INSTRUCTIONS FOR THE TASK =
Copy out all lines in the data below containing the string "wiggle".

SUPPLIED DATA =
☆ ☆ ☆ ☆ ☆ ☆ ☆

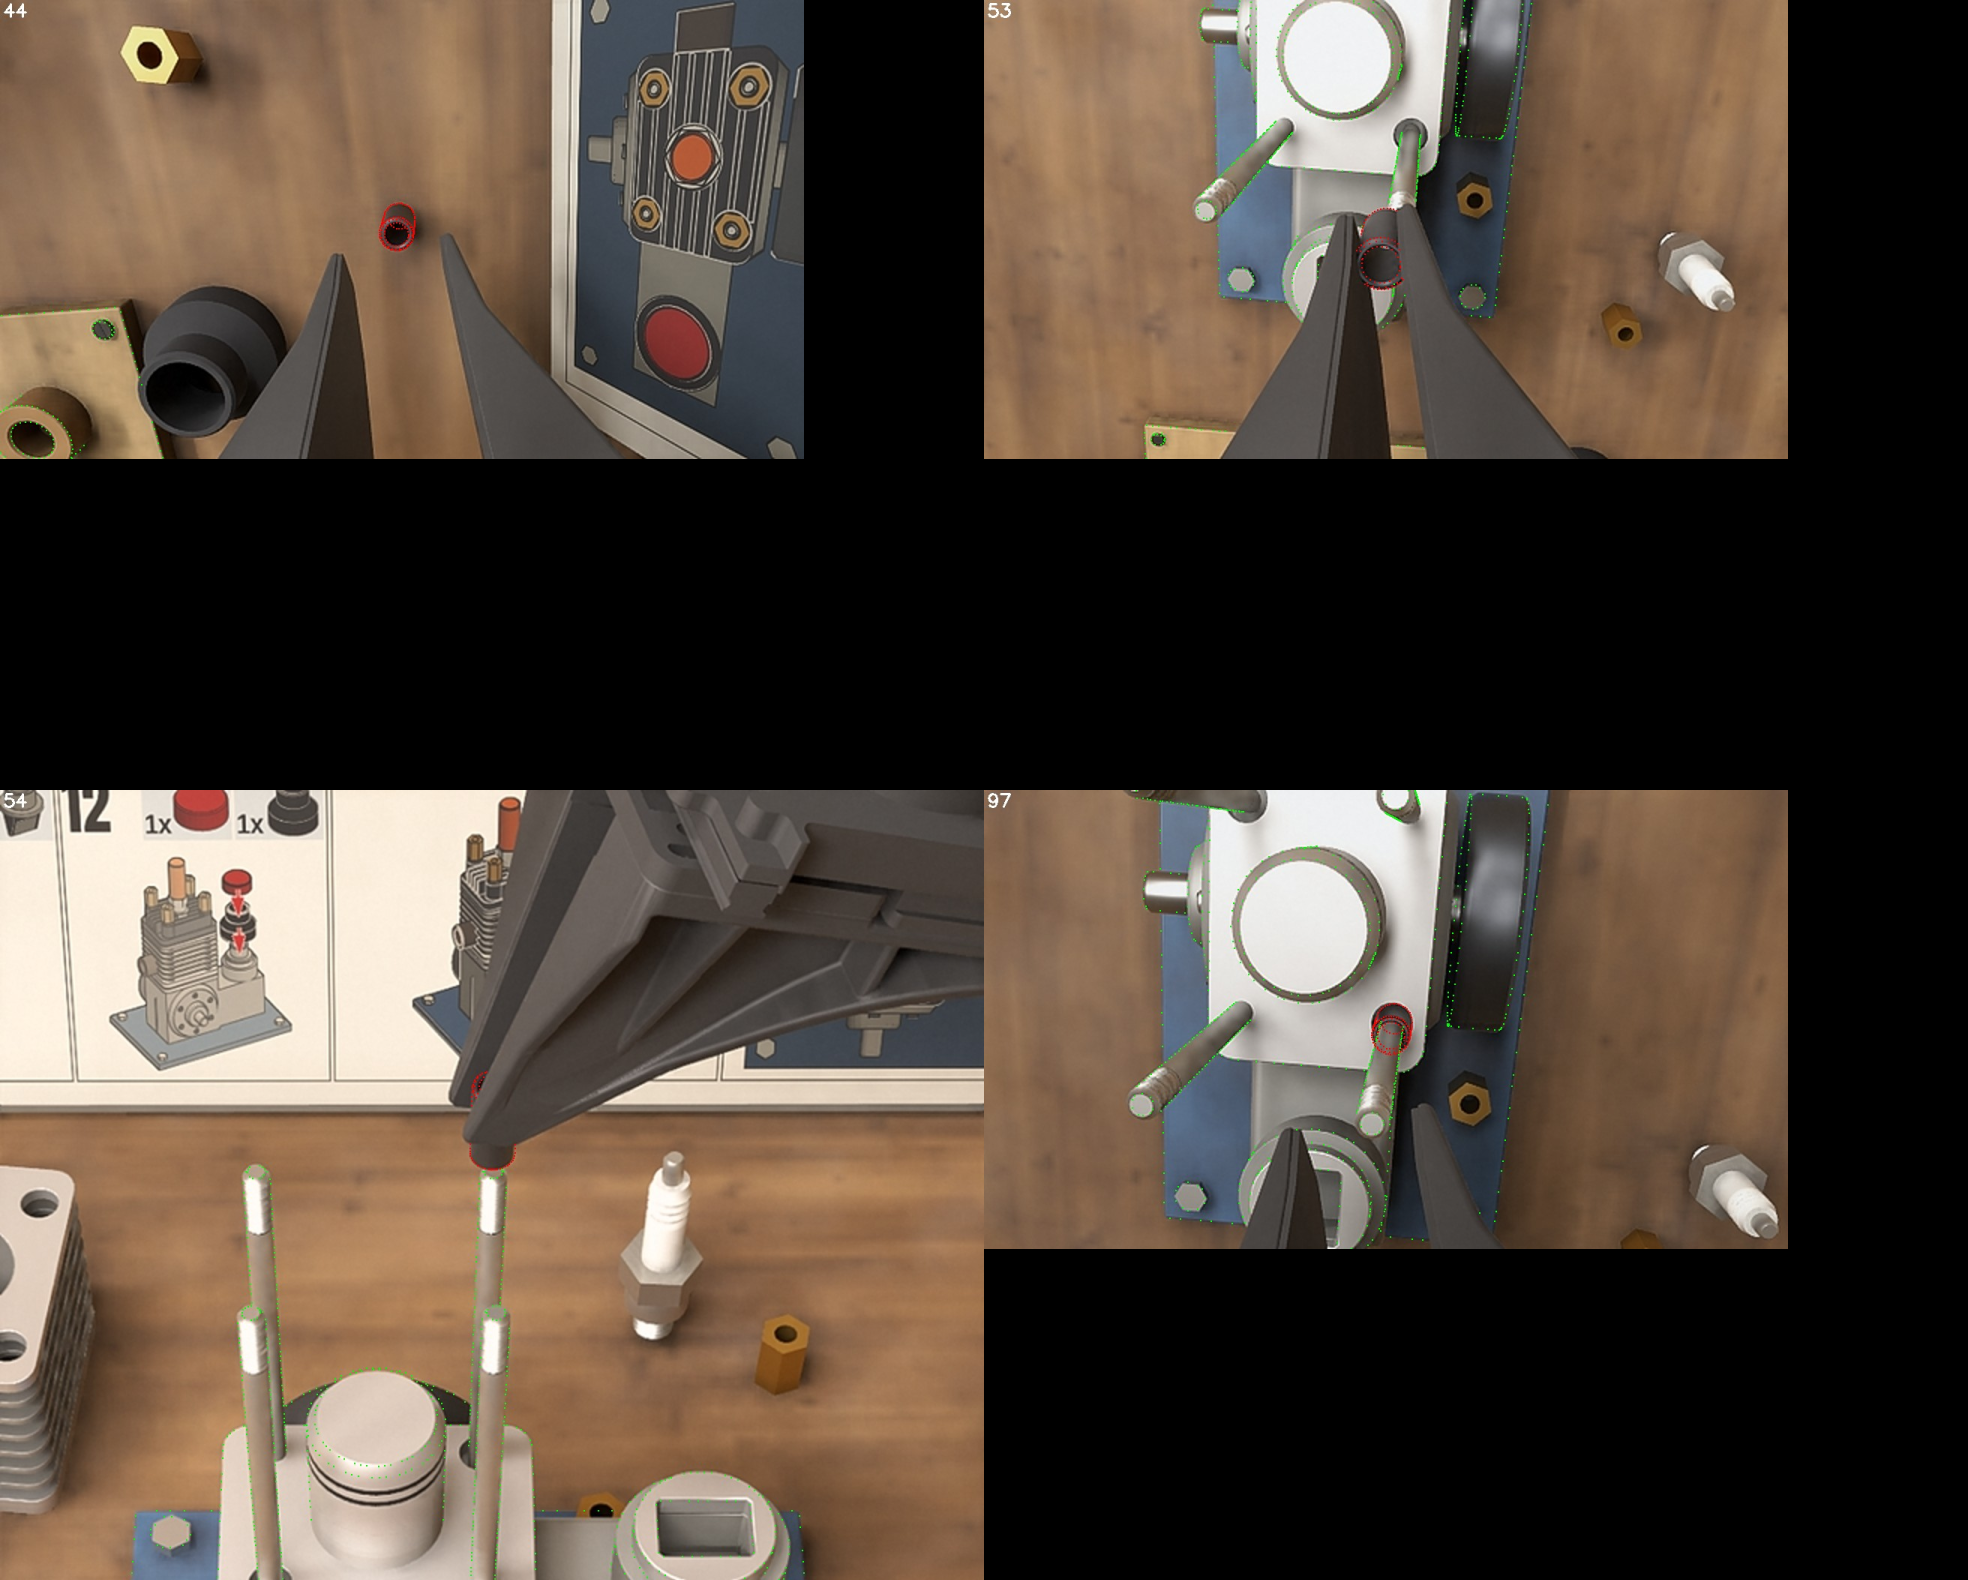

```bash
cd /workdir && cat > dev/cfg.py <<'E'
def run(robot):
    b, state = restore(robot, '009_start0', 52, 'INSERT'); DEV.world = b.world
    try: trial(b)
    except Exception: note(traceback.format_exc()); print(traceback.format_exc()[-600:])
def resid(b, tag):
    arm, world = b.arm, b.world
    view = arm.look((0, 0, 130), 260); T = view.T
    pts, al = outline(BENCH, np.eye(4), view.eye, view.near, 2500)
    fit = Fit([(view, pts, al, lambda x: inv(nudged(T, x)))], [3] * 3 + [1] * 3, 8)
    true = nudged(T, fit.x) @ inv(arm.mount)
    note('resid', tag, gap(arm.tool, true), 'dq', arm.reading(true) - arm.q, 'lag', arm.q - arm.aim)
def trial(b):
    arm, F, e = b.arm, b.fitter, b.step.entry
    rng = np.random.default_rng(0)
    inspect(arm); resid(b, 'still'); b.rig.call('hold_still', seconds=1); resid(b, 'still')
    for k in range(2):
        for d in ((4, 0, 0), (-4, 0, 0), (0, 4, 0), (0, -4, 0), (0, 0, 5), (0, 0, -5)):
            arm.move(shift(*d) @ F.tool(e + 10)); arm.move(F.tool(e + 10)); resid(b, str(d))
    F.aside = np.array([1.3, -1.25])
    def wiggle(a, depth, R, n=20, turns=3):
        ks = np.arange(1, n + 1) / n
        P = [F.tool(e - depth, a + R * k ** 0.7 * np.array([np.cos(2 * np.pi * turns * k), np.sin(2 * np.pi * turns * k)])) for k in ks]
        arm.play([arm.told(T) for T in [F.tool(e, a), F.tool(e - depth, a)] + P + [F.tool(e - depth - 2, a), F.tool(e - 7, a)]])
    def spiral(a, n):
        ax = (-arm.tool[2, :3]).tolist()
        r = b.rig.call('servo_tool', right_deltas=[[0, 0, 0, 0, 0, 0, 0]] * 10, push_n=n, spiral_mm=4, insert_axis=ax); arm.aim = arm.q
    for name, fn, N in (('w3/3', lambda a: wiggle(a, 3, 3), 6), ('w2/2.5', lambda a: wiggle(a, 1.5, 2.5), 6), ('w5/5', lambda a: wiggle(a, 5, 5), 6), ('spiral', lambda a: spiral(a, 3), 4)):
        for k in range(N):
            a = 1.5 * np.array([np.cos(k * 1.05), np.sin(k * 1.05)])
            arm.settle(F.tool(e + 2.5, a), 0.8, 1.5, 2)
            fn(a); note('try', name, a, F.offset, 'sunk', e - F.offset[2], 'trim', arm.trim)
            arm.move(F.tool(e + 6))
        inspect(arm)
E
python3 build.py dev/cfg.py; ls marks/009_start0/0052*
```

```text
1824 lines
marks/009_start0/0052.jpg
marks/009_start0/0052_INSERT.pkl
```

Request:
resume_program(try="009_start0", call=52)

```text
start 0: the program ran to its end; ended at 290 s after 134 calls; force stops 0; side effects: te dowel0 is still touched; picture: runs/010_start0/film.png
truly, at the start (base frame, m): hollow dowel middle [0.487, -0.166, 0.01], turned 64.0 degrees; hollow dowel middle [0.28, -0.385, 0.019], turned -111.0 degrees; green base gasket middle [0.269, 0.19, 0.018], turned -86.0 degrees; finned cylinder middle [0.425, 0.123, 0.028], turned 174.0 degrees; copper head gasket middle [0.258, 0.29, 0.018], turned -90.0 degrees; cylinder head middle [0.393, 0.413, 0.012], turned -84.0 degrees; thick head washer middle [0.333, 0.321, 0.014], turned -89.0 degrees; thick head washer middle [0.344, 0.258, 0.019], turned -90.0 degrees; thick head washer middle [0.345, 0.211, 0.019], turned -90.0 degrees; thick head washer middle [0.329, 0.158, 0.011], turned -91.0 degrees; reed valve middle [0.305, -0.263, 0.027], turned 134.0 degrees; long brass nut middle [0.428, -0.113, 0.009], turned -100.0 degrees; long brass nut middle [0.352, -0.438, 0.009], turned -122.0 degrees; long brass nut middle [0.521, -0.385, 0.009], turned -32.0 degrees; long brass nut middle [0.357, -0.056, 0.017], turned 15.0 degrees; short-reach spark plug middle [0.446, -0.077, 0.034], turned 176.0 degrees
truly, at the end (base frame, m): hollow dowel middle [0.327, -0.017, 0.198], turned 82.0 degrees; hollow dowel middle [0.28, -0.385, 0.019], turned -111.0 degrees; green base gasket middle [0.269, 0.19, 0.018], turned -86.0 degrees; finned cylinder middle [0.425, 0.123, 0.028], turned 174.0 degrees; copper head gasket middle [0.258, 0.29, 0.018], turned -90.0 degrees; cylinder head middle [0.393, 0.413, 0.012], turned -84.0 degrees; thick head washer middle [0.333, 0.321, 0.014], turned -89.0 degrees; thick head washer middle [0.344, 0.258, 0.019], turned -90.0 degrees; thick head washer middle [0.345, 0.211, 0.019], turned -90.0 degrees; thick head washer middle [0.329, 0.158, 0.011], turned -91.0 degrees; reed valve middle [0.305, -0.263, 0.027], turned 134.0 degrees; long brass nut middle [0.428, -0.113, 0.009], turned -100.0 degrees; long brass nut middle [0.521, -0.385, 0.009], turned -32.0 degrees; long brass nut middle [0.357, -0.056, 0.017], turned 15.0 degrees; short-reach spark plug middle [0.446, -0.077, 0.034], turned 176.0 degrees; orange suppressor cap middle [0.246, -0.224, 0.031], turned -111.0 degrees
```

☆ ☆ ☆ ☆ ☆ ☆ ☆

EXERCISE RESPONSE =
    def wiggle(a, depth, R, n=20, turns=3):
    for name, fn, N in (('w3/3', lambda a: wiggle(a, 3, 3), 6), ('w2/2.5', lambda a: wiggle(a, 1.5, 2.5), 6), ('w5/5', lambda a: wiggle(a, 5, 5), 6), ('spiral', lambda a: spiral(a, 3), 4)):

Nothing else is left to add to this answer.